CHAPTER 4

Too Much of a Good Thing

INFORMATION OVERLOAD—too much data—was a problem of particular interest to a young man named Herbert Simon. Simon was a business expert who had helped administer the Marshall Plan and in 1947 wrote a book about operations research called Administrative Behavior.1 In 1978, Simon won the Nobel Prize in economics for demonstrating that economics has as much to do with the brain as it does with math. He spent the rest of his life trying to build a computer that could think like a brain. There wasn’t as much theory then about how the brain works, but Simon instinctively realized that people don’t make decisions by weighing every possible alternative. They simply don’t have the time. So they make “good enough” decisions based on what has worked before.2

In 1952, while Simon was working as a consultant for the Rand Corporation in Santa Monica, California, he met Allen Newell, a graduate in physics from Stanford. Newell felt the same way as Simon about what would later be called artificial intelligence. In 1955 they left Rand for the Carnegie Institute to develop a computer program that would exhibit human intelligence.

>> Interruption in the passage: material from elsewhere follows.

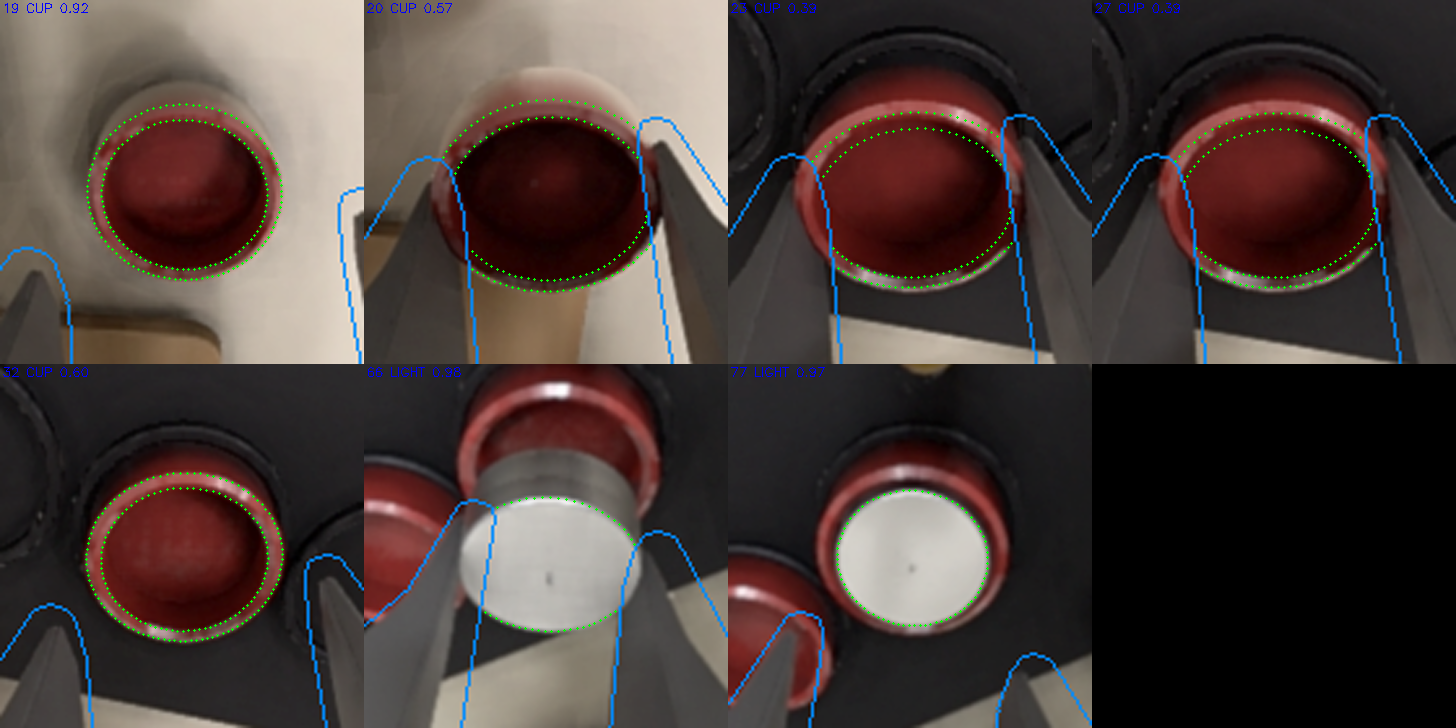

That program, they realized, had to be based on the way the brain works: the brain, rather than being a precision instrument, runs on rules of thumb. It remembers experience, shapes it into patterns, and then uses the patterns to guess what’s coming down the pike. These guesses could be called hunches or intuitions. But the name that has stuck in the scientific world is heuristics, a term coined by mathematician George Pólya, who had been Newell’s tutor at Stanford. Heuristics are the rules of thumb (based on experience) that whittle our choices down to manageable numbers, such as deciding to group the stops on a shopping trip so that we first go to all the electronics stores to make price comparisons while they are fresh in our minds.

To test this theory, Newell and Simon wrote an algorithm having certain heuristics and fed it into their computer. What would have taken the computer tens of thousands of years to compute if it were making one calculation after another (like checking each person in New York City one at a time) was instead completed in onefourth of a second.

In June 1956, Newell and Simon presented their work at a conference at Dartmouth College. It was the first time that anything approaching “human” intelligence was coaxed out of a machine. John McCarthy, the assistant professor at Dartmouth who had organized the meeting, termed it artificial intelligence (AI), and the name stuck. Before long, researchers were adding other touches of common sense to their algorithms—manipulations such as generalizations, associations, pattern similarities, analogies, and maxims. This practice became known as fuzzy logic.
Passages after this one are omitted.